If I put 4 key-value pairs with the same key and values *1, 2, 3, 4* in that 
order when reading them through the iterator I'll get the values *4, 2, 3, 4*.
I've done a bit of investigation myself and the problem is that *the whole 
caching feature is written without consideration of the case where duplicates 
are retained*.

The observed behavior is due to having the last value in the cache (and it can 
have only one since it's not aware of the retain duplicates option) and it is 
read first (while skipping the first from the RocksDB iterator even though the 
values are different). This can be observed (for version 2.5.0) in 
_AbstractMergedSortedCacheStoreIterator#next()_ lines 95-97. Then we read the 
next 3 values from the RocksDB iterator and they are as expected.
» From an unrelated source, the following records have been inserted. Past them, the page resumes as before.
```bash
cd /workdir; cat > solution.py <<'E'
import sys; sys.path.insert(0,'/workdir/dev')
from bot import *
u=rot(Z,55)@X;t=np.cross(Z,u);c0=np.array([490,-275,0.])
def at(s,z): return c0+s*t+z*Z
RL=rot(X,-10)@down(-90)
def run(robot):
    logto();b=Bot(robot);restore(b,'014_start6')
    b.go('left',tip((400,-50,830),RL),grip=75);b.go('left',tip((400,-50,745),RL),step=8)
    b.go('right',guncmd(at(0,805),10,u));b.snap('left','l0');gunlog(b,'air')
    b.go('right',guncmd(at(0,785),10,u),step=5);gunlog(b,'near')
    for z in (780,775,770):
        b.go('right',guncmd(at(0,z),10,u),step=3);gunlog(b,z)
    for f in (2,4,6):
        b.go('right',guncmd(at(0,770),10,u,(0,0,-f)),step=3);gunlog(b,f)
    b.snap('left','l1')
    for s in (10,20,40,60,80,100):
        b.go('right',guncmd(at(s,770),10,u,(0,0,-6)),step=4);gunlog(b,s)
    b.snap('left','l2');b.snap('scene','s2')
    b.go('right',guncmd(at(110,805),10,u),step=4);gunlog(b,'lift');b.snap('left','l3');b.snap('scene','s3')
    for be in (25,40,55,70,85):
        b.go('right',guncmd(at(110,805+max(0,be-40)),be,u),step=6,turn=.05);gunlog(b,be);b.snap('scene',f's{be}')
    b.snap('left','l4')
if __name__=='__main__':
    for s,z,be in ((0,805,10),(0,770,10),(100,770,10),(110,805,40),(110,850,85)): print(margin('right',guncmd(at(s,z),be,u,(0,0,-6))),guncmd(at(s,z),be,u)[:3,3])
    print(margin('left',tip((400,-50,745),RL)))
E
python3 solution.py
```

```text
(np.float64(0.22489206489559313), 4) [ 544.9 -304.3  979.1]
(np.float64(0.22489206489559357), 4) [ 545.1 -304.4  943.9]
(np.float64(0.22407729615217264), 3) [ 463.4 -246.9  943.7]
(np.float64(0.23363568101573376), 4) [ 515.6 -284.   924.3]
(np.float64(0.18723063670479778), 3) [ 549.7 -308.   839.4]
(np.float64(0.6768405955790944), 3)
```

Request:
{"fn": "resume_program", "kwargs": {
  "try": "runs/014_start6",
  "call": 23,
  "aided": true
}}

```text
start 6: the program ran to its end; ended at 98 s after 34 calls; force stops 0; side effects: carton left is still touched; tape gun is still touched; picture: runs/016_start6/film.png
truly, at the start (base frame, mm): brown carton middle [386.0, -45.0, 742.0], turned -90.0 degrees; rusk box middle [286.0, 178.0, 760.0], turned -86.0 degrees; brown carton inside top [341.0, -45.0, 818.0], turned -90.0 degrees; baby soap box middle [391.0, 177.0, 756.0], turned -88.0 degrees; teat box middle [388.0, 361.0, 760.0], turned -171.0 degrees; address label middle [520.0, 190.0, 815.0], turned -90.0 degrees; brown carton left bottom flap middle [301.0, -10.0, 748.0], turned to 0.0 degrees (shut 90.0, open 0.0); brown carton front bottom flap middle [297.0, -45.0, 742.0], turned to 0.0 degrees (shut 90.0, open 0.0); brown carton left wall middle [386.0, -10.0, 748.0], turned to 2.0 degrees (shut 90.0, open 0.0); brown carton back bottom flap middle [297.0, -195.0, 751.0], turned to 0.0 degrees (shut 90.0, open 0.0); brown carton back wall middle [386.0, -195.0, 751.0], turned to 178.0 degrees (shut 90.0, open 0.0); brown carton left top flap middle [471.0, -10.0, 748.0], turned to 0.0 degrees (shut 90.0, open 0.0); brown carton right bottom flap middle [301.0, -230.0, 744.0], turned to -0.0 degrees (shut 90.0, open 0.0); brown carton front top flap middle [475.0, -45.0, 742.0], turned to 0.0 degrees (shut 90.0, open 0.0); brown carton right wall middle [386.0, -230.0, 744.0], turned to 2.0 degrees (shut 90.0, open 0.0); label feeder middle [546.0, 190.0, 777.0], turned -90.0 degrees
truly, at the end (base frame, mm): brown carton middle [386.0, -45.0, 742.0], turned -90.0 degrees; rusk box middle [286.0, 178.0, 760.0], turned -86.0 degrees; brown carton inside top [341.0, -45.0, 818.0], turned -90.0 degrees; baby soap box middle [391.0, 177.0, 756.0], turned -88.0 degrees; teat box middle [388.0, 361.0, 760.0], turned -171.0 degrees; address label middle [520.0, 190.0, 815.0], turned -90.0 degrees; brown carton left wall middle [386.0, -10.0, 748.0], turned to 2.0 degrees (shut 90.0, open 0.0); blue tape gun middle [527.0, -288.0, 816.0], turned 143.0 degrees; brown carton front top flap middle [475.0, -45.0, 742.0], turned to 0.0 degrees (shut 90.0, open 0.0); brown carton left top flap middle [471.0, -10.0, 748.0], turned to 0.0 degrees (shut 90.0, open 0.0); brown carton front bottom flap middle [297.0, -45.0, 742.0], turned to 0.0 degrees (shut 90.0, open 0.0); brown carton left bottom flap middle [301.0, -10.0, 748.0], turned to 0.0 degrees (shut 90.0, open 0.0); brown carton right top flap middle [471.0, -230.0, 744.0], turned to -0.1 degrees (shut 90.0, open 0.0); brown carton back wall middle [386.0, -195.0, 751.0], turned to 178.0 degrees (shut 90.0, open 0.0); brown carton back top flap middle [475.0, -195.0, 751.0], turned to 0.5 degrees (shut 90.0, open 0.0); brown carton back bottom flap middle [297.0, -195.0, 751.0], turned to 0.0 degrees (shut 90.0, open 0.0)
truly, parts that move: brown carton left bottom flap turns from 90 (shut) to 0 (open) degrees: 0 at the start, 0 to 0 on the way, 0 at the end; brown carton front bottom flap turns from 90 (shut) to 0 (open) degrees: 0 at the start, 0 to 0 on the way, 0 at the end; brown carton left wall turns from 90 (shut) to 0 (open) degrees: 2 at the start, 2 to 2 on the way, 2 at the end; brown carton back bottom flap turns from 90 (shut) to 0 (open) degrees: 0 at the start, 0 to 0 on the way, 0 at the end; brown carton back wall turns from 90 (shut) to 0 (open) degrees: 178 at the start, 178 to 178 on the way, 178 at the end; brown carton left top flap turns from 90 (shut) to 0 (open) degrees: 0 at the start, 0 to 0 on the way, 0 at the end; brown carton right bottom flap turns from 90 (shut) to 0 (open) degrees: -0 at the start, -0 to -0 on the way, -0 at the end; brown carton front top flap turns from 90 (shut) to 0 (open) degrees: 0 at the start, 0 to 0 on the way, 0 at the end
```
As I said, the whole feature is not considering the _retainDuplicates_ option 
so there are other examples of incorrect behavior like in 
_AbstractMergedSortedCacheStoreIterator__#peekNextKey()_ - for each call, you 
would skip one duplicate entry **in the RocksDB iterator for the given key.

In my use case, I want to persist a list of values for a given key without 
increasing the complexity to linear for a single event (which would be the case 
if I was always reading the current list appending one value and writing it 
back). So I go for _List<KeyValuePair<K, V>>_ instead of _KeyValuePair<K, 
List<V>>_. The whole use case is more complex than that so I use 
_#transformValues_ and state stores.

So as an impact I'm currently not able to use caching on my state stores.